Taking your child along is a sure fire way to guarantee that you will never be invited to a similar event again

golddustwomen · 25/10/2021 22:09

Buffet island is very local to me! Absolutely fine to take kids, in fact I don't think I've ever been there without my kids. Definitely mention to your work colleagues before hand though.

heebiejeebies45 · 25/10/2021 22:11

If you were just going out with a group of family/friends then that's normally fine. However going out with work colleagues one evening isn't the same thing. Even if your child is well behaved and eats nicely etc it makes no sense to bring them. If I went out with my work colleagues and came with my child I know some of my colleagues would say 'couldn't you leave her at home'😂
Don't be that person OP

MyCatEatsPrawnCrackers · 25/10/2021 22:16

I haven't been to Buffet Island for years. YWBVU to take your son but if you did go ahead, you could just park him by the chocolate fountain and let him do his own thing.

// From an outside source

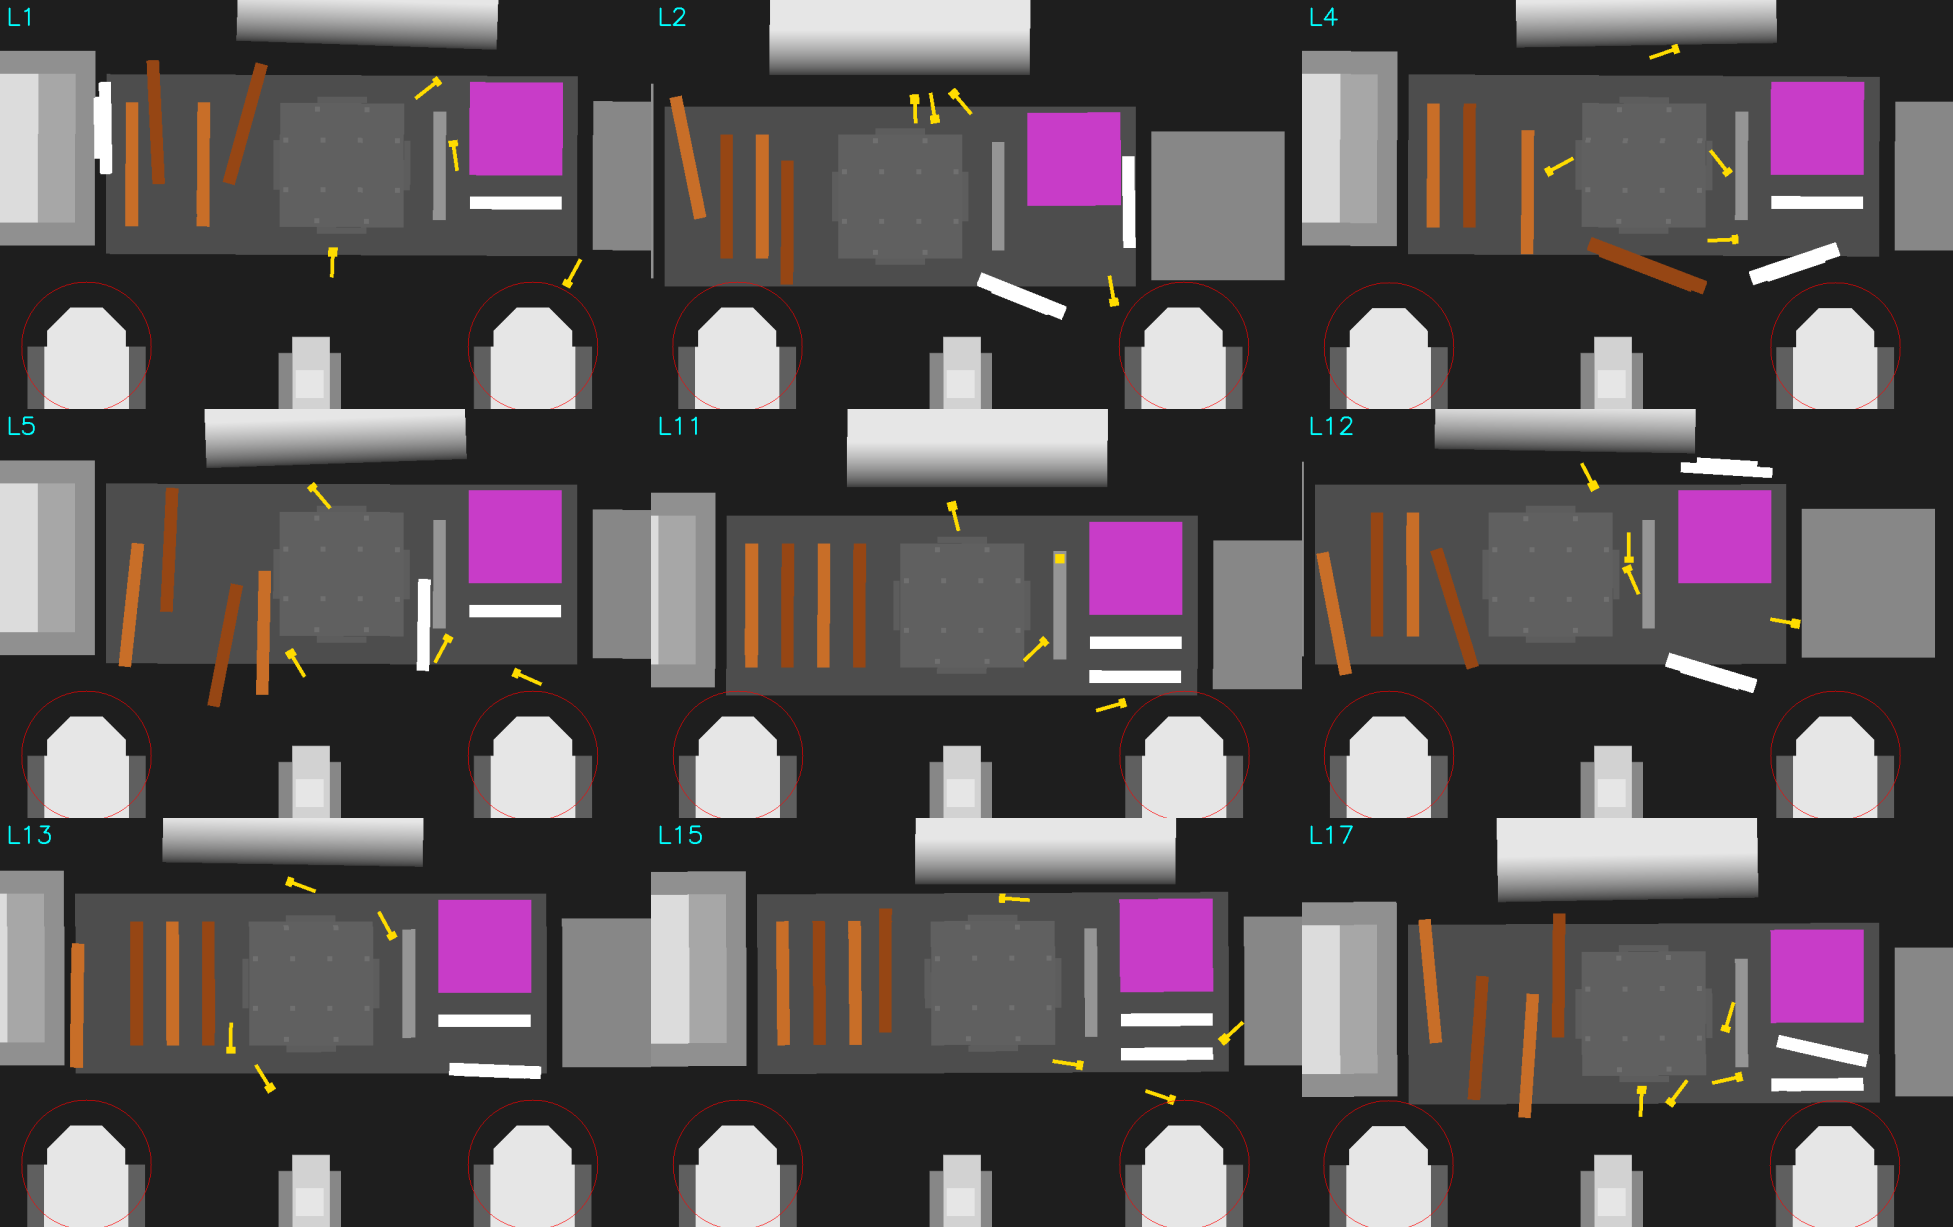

TractorAndHeadphones · 25/10/2021 22:18

You don’t even have a good reason OP - apart from wanting to give your partner a child free evening.

Clymene · 25/10/2021 22:19

You know that people with children hate having children around when they're expecting child free time way more than people without them.

There is no way if I've got a babysitter/have a precious child free evening that I want your child around

samwitwicky · 25/10/2021 22:23

Lord no. It's a work night out, however casual. Why would you bring your child along?!

If your partner needs a night off, choose another night to take your child there.

allyoucaneat1 · 25/10/2021 22:26

@MyCatEatsPrawnCrackers

I haven't been to Buffet Island for years. YWBVU to take your son but if you did go ahead, you could just park him by the chocolate fountain and let him do his own thing.
😂😂😂
OP posts:
Janaih · 25/10/2021 22:29

Is your baby a colleague? No? Then don't bring him to a colleagues meet up.

Bunnycat101 · 25/10/2021 22:32

Just no. If I was on a rare work night out I’d be so pissed off if someone rocked up with a 1 year old. However lovely yours is, they are not the best dinner companions. You’ll be trying to entertain him, he’ll inevitably get fractious at some point and you’ll be wondering round with him or rushing to eat to avoid some sort of meltdown. You can reason with a 1yo and if he’s not in the mood, he’ll ruin your night and that of your work colleagues. I have a 2yo and there is no way I’d do this despite the fact she is getting more civilised in restaurants now. My 5 year old is a dream to take out and it is actually pleasurable. The 2yo is still like a a grenade waiting to go off at any moment. It just isn’t a relaxing experience with her at all.

Leeds2 · 25/10/2021 22:40

I am fairly certain, OP, that if you take your toddler to this meet up, you won't be invited to the next one!

NeedAHoliday2021 · 25/10/2021 22:40

If I’m spending money eating out with colleagues I expect an adult evening. Yes I have dc, yes I like dc and I’d probably like yours… not at an after work social though! Absolutely not and I’d pull out if I knew a colleague was doing that.

mirijones · 25/10/2021 22:59

Absolutely not!

Imknackeredzzz · 25/10/2021 23:05

GOD NO! I’ve got kids and I’d be bloody pissed off if someone brought their baby to a work get together. Sorry but some people are so out of tune!